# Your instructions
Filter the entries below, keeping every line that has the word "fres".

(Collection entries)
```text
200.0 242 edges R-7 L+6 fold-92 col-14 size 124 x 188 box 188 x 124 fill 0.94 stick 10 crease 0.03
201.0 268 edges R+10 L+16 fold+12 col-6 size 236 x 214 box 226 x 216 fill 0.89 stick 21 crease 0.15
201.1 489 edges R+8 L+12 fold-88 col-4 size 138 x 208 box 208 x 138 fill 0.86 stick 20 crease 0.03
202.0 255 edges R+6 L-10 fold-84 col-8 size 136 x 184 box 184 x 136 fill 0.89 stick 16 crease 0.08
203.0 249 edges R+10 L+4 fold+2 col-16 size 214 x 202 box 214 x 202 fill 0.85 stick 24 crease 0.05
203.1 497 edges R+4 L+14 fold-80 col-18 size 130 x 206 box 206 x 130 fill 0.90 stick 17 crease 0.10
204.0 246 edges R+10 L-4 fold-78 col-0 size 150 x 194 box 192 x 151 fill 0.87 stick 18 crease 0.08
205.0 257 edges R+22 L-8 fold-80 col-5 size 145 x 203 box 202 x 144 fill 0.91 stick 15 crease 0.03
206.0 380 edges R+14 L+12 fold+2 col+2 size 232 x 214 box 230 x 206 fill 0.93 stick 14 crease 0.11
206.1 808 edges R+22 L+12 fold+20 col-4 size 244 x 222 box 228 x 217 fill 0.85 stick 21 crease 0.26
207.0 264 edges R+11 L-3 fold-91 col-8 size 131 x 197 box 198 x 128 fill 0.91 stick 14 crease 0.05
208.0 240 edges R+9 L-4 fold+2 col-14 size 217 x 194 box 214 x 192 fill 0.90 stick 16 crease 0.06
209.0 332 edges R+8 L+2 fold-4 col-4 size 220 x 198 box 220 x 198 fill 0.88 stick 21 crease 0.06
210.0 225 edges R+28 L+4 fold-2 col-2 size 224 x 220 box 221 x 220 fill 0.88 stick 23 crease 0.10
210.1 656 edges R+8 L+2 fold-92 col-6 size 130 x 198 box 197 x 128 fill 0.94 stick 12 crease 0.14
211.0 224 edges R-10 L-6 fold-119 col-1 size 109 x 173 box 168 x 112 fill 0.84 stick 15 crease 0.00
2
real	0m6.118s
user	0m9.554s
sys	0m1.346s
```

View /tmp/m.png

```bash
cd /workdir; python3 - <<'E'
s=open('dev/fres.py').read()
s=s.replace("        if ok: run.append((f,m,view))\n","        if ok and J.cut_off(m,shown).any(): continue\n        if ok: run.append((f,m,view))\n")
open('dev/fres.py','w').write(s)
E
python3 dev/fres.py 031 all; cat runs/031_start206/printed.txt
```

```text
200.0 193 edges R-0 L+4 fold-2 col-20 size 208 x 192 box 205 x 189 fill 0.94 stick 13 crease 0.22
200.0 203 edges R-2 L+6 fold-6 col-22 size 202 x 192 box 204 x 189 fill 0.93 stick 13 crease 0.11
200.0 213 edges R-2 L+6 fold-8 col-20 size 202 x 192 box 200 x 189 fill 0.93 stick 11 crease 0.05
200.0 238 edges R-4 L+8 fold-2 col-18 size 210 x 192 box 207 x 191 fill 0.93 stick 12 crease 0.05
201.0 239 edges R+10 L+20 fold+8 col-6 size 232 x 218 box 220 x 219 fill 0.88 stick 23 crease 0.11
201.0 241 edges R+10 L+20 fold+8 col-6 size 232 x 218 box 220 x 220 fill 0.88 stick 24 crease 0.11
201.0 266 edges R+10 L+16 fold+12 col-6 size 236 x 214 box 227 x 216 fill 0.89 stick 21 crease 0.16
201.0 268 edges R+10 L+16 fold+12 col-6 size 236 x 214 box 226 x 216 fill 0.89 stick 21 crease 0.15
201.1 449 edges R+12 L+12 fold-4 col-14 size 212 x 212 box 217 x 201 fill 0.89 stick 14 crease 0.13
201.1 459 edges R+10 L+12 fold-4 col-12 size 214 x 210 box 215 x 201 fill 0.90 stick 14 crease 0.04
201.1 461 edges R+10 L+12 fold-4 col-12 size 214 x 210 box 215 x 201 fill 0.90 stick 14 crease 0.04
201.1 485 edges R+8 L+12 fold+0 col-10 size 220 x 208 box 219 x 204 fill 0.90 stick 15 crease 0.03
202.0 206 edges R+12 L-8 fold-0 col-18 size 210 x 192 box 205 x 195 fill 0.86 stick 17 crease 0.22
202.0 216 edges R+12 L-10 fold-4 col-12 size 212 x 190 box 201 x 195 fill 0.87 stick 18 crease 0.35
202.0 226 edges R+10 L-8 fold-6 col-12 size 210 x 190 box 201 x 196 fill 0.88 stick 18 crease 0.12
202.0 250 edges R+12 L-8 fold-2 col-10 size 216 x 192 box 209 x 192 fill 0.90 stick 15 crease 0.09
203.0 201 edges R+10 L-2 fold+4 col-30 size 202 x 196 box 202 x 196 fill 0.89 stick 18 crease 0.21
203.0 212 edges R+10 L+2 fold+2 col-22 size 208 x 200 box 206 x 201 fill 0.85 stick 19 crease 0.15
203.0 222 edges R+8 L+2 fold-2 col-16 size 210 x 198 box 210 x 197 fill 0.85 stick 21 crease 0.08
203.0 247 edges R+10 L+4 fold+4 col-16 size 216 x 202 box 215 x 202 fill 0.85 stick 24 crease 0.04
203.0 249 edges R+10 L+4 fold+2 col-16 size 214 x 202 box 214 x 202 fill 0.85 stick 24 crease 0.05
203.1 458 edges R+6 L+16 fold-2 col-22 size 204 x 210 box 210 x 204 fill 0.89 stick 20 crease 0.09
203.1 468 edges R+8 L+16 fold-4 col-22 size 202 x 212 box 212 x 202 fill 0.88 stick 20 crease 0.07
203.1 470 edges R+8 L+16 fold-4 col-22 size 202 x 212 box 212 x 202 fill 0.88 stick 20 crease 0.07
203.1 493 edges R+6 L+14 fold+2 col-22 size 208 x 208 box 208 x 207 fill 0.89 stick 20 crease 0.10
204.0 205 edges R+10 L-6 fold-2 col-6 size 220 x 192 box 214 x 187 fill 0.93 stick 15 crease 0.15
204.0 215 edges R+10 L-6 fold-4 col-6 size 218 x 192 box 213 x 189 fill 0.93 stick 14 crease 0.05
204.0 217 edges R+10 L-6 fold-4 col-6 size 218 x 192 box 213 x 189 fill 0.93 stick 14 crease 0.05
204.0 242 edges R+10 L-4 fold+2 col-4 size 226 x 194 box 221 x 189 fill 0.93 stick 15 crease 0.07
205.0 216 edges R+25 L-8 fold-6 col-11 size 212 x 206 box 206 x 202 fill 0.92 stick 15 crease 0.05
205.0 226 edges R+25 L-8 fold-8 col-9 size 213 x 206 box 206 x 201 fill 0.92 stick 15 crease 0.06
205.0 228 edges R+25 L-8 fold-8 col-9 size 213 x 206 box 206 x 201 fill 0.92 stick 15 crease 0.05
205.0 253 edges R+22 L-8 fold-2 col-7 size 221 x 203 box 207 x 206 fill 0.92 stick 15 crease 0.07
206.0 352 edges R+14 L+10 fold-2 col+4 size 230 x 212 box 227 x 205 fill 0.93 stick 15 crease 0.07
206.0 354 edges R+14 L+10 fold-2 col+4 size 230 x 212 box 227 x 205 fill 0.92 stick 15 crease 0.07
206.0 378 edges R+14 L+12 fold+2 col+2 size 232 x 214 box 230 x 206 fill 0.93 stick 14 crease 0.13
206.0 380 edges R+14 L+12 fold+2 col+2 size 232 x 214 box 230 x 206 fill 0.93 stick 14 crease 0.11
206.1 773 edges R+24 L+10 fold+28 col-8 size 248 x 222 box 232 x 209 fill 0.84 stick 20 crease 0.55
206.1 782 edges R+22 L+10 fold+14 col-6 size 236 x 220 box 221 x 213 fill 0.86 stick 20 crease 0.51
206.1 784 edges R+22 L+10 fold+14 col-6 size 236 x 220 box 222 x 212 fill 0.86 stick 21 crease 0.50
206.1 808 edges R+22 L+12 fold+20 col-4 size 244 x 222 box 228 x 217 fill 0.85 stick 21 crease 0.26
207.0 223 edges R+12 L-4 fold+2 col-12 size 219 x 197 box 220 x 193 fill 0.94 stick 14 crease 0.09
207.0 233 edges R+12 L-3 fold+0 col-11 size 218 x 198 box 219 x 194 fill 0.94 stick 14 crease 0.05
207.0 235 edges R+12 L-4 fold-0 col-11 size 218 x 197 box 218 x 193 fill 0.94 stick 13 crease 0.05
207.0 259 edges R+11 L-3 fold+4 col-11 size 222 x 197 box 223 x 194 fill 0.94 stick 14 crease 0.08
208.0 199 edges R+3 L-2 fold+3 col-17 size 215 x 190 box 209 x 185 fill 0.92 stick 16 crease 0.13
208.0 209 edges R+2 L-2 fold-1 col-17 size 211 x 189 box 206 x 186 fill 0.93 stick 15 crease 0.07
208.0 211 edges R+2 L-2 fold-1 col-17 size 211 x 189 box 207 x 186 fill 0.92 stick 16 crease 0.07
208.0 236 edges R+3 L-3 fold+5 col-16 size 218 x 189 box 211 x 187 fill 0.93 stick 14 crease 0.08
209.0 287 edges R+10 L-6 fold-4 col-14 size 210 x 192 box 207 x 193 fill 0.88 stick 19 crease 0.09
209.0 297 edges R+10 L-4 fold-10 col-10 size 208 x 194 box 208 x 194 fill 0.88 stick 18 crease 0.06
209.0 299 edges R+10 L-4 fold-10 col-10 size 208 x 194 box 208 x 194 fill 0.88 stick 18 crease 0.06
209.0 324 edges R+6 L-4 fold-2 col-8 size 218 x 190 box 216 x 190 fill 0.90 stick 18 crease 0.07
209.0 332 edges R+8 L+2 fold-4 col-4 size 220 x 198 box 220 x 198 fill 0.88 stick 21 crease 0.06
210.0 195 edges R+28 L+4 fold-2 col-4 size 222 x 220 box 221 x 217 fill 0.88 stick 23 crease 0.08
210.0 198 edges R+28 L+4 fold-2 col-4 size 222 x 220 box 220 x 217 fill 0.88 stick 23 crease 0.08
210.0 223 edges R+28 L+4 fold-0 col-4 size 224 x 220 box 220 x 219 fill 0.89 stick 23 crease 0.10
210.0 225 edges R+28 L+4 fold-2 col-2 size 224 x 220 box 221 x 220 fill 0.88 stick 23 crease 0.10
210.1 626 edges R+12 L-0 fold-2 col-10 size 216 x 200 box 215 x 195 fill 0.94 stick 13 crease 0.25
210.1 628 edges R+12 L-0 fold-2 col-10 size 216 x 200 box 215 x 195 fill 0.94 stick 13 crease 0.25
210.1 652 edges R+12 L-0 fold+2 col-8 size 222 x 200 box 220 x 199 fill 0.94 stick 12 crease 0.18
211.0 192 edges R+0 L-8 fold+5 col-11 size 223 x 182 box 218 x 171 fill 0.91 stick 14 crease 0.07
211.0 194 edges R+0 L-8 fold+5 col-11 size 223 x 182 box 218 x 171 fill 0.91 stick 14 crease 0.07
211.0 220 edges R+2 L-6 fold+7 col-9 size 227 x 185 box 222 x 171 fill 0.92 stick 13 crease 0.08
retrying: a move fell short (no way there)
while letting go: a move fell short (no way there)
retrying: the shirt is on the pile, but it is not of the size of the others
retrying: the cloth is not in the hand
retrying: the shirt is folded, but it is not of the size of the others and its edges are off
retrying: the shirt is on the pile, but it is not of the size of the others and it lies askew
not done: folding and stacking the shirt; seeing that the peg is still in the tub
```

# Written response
s=open('dev/fres.py').read()
open('dev/fres.py','w').write(s)
python3 dev/fres.py 031 all; cat runs/031_start206/printed.txt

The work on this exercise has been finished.